A worker carries chicken eggs at Fresh Eggs Farm as egg prices have risen in the market due to higher feed prices after Russia’s invasion of Ukraine, in El-Menoufia governorate, north of Cairo, Egypt, September 6, 2022. REUTERS/Mohamed Abd El Ghany

Egypt will likely resume its tightening monetary policy soon after inflation in urban areas rose to its quickest level since November 2018, driven by soaring food prices.

Consumer prices jumped 14.6% in August from the same month last year, compared with 13.6% in July, according to Egypt’s official statistics agency, CAPMAS.

Food and beverage costs soared to 23.1% amid a weakening pound as well as import restrictions, which have resulted in a widening gap between supply and demand over the past months. The North African country imports many of its raw materials and foodstuffs.

“We expect that inflation will peak at around 17% y/y in Q4.

A MENA economist from Capital Economics says the London-based investment bank does not expect Egypt’s inflation to be tamed in the coming months. “Looking ahead, we think that headline inflation will accelerate over the rest of the year,” James Swanston tells The Africa Report. “We expect that inflation will peak at around 17% y/y in Q4.”

Growing rates of food and fuel due to the current war in Ukraine has created an increasingly-unstable environment for governments. Egypt has hiked fuel prices three times so far this year, but backtracked on an earlier decision to gradually remove bread subsidies, from which more than two-thirds of Egypt’s 100-million-plus population benefit.

Further depreciation

Shortly after the Ukraine war broke out in February and its trickle-down economic repercussions started to unfold, Egypt devalued the local currency by over 15% in March. Since then, the pound has been slightly – yet constantly – falling, reaching around 19.30 against the US dollar thus far.

The pound is set for a steeper slide in the near future, a step the government hopes will boost the ailing economy and bring back portfolio investors, who have largely exited Egypt as the war-induced rising inflation has eroded its once-tempting real interest rate.

“The CBE [Central Bank of Egypt] left interest rates on hold” in the last two meetings of its Monetary Policy Committee (MPC), “allowing the pound to gradually weaken,” Swanston says. “It has fallen a further 6% against the dollar since March’s devaluation [and] has eased some of the pressure on officials to act to shore up the balance of payments position,” he adds.

More rate hikes 

A rampant inflation, fuelled by the pound depreciation and the war’s repercussions, will likely urge the CBE to restart its monetary tightening, according to Swanston.

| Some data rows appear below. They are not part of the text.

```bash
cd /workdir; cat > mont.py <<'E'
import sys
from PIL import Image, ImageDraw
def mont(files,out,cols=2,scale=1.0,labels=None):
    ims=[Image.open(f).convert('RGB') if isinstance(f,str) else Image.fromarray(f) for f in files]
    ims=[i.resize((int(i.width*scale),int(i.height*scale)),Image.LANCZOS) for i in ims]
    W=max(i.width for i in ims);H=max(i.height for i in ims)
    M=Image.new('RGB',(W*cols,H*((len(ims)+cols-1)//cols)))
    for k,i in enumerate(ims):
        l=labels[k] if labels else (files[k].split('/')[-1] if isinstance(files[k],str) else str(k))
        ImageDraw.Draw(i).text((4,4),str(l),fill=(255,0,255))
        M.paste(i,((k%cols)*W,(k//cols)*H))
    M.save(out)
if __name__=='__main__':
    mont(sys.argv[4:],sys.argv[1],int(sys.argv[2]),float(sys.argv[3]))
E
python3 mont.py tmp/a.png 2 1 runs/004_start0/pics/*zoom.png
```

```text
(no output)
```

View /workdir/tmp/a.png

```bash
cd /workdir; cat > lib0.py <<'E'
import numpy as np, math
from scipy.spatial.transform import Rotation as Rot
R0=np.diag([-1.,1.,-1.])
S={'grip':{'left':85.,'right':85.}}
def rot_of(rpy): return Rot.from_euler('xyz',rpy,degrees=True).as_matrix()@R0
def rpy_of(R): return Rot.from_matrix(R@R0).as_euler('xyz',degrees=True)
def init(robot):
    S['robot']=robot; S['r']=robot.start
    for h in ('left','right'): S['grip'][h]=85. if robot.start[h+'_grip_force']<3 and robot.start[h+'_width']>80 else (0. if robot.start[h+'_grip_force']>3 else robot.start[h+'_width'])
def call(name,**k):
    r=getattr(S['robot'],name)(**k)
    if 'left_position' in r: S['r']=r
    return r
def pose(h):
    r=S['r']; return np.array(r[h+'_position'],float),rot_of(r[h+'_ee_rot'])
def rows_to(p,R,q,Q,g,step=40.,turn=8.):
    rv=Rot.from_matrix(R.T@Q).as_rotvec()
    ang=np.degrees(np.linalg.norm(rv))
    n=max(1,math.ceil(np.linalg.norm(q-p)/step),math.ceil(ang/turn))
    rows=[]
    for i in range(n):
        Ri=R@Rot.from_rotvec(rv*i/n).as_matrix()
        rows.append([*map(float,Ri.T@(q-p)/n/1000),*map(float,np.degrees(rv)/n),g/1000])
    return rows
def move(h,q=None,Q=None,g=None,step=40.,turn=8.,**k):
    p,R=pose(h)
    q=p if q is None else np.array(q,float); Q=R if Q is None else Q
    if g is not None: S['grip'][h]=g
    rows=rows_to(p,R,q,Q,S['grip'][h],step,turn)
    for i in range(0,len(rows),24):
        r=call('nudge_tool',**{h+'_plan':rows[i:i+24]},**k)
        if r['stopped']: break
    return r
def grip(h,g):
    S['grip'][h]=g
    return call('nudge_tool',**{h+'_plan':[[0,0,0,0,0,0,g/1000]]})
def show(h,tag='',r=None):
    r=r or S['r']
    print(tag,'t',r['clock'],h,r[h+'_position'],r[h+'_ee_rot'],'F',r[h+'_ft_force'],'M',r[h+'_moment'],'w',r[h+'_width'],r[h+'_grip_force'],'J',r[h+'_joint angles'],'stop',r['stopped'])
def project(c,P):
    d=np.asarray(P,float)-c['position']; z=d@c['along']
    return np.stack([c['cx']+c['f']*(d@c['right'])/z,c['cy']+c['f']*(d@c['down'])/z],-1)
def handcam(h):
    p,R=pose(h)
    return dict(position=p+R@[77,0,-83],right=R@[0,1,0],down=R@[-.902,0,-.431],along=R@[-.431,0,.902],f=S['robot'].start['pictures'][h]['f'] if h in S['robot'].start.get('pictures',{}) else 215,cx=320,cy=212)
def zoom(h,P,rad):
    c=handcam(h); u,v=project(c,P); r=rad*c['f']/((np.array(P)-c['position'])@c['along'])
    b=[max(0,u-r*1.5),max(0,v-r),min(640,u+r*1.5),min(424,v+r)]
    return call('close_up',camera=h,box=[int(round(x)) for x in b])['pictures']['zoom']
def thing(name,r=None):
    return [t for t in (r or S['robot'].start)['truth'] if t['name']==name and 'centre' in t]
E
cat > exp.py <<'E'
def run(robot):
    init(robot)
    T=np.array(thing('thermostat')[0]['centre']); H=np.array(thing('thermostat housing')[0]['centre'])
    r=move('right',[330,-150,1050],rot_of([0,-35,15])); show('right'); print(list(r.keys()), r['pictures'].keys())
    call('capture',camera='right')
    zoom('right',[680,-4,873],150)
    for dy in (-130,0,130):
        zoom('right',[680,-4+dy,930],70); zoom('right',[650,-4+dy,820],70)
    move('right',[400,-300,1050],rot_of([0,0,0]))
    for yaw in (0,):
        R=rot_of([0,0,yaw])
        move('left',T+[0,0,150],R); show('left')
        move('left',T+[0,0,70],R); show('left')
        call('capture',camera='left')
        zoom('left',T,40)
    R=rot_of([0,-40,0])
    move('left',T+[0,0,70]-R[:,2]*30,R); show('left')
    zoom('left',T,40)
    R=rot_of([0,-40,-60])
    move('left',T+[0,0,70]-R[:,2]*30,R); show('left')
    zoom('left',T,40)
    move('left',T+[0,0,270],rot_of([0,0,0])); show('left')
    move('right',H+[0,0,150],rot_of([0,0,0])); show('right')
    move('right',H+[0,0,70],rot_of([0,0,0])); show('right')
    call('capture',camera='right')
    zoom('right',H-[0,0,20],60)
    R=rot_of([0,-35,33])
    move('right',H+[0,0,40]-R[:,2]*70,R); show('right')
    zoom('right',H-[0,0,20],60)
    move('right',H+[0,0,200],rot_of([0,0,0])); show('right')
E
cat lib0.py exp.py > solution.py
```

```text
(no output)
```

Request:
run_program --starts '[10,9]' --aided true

“With inflation set to rise further and the pound likely to fall faster, we think that policymakers will opt to resume the tightening cycle soon,” he says. “We have penciled in a total of 150bp of hikes, taking the overnight deposit rate to 12.75% by the end of this year.”

Egypt has witnessed cumulative 300 bps rate hikes since March, all under former CBE governor Tarek Amer, who resigned last month and was succeeded by Hassan Abdalla. Currently, overnight deposit and lending rates stand at 11.25% and 12.25%, respectively.

The next meeting of the MPC, whose urban inflation target is 7% plus or minus two percentage points, is scheduled for 22 September. It will be the second under Abdalla’s command.